Był tak pochłonięty swoimi myślami, że nie zdał sobie sprawy, że matka zadała mu już dwa razy pytanie.

- Przepraszam, co?

- Ty i Eleanor, obchodzicie piątą rocznicę, w piątek. Planujesz dla niej coś specjalnego?

- Uh... nie wiem. Macie jakieś pomysły?

- Cóż, w zeszłym roku byliście na weekend w Paryżu, to może teraz do Rzymu? Albo Berlina? - Szczerze Louis, nie miał ochoty nigdzie jechać z Eleanor w tym roku. Chciał po prostu zostać w domu i zaprosić kilku znajomych, tak jak zrobił to na ich trzecią rocznicę.

- A może imprezę? Ze znajomymi ze szkoły.

- Impreza? - Louis, wzruszył ramionami i przytaknął, zastanawiając się czy będzie mógł zaprosić też Nialla i Zayna. Harry natomiast był absolutnie nieproszony, niechciany w jego domu. Bóg tylko wie co był zniszczył, albo ukradł.
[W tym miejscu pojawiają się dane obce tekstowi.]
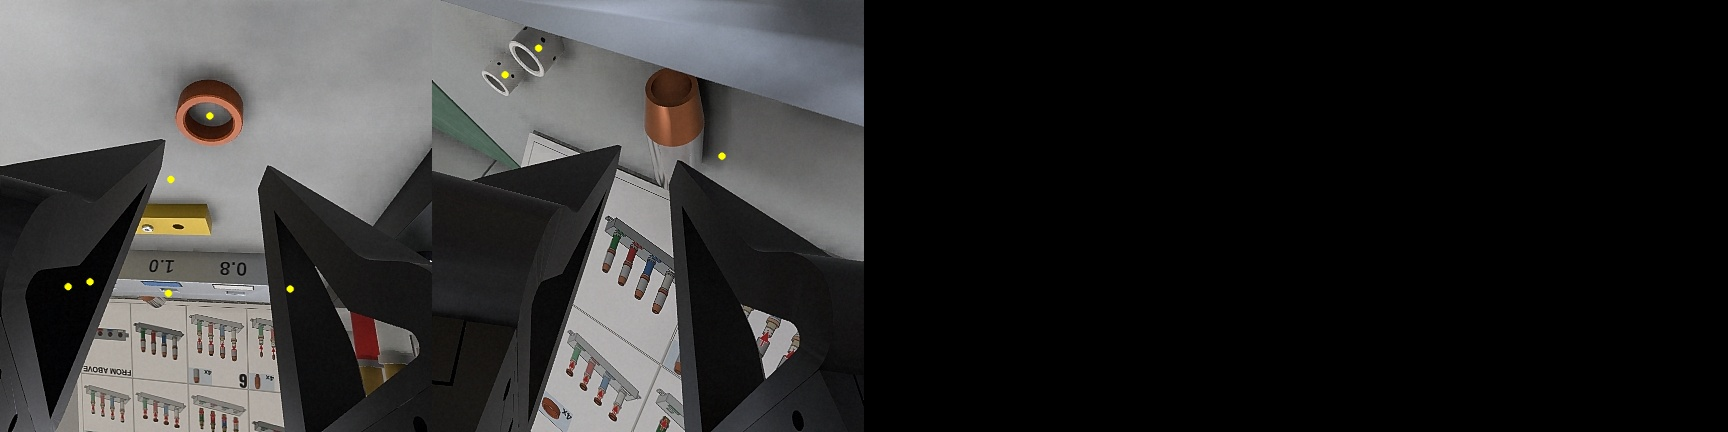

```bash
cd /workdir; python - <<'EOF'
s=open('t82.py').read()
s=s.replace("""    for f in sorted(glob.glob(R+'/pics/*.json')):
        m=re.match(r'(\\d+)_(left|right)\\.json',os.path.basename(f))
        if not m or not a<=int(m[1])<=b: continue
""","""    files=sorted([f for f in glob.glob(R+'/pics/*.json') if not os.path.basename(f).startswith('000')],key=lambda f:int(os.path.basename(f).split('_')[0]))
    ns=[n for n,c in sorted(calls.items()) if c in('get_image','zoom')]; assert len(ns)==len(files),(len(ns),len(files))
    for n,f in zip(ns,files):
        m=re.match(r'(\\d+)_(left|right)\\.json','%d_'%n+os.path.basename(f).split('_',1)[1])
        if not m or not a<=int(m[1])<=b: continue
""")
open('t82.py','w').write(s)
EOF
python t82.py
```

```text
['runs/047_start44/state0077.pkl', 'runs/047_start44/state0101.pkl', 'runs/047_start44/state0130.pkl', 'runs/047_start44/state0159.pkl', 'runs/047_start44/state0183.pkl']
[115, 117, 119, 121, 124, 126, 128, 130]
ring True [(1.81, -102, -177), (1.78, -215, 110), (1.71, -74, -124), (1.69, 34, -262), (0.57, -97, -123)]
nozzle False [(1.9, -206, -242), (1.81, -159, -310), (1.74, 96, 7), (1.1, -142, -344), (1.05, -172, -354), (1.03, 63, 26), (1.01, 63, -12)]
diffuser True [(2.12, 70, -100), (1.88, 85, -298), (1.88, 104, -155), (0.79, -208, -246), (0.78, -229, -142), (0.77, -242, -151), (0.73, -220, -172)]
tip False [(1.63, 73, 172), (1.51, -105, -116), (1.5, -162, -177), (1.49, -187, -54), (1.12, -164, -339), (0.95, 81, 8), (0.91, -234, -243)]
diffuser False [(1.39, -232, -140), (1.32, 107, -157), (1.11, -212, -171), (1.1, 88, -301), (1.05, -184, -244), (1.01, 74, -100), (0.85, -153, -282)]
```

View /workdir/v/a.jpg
- Mam dla ciebie niespodziankę synu - powiedział jego ojciec, kiedy już prawie skończył śniadanie

- Tak? Jaką?

- Rozmawiałem z twoim dyrektorem, o twoich ocenach, i powiedział mi, że są bardzo dobre, dlatego też postanowiłem dać ci twój prezent urodzinowy wcześniej - Louis wybałuszył oczy

- Co, co masz na myśli

- Jutro po południu, możesz zabrać swoje Lamorghini z salonu. Twoja matka i ja będziemy na recitalu i pomyśleliśmy, że możesz nas tam zabrać jako na próbną jazdę. Poza tym rozmawiałem z twoim nauczycielem jazdy, i pozwolił ci zdawać egzamin dzisiaj po szkole

- O mój Boże! Dziękuję tatusiu! - powiedział Louis i podbiegł do taty żeby go przytulić

- Nie dziękuj tylko mi, to był pomysł twojej matki - Louis, pocałował ją w policzek, na co ta się uśmiechnęła, mówiąc, że to nic takiego. Nie mógł się doczekać żeby powiedzieć o tym Liamowi (no i wszystkim innym ze szkoły).

Kiedy tylko jego przyjaciel o tym usłyszał, wydawał się bardzo podekscytowany, i powiedział, że on także oczekuje nowego samochodu - Bugatti Veyron, na święta.

Louis, przez cały dzień chodził z wielkim uśmiechem na twarzy, dopóki nie przypomniał sobie, że musi oddać Harremu kurtkę.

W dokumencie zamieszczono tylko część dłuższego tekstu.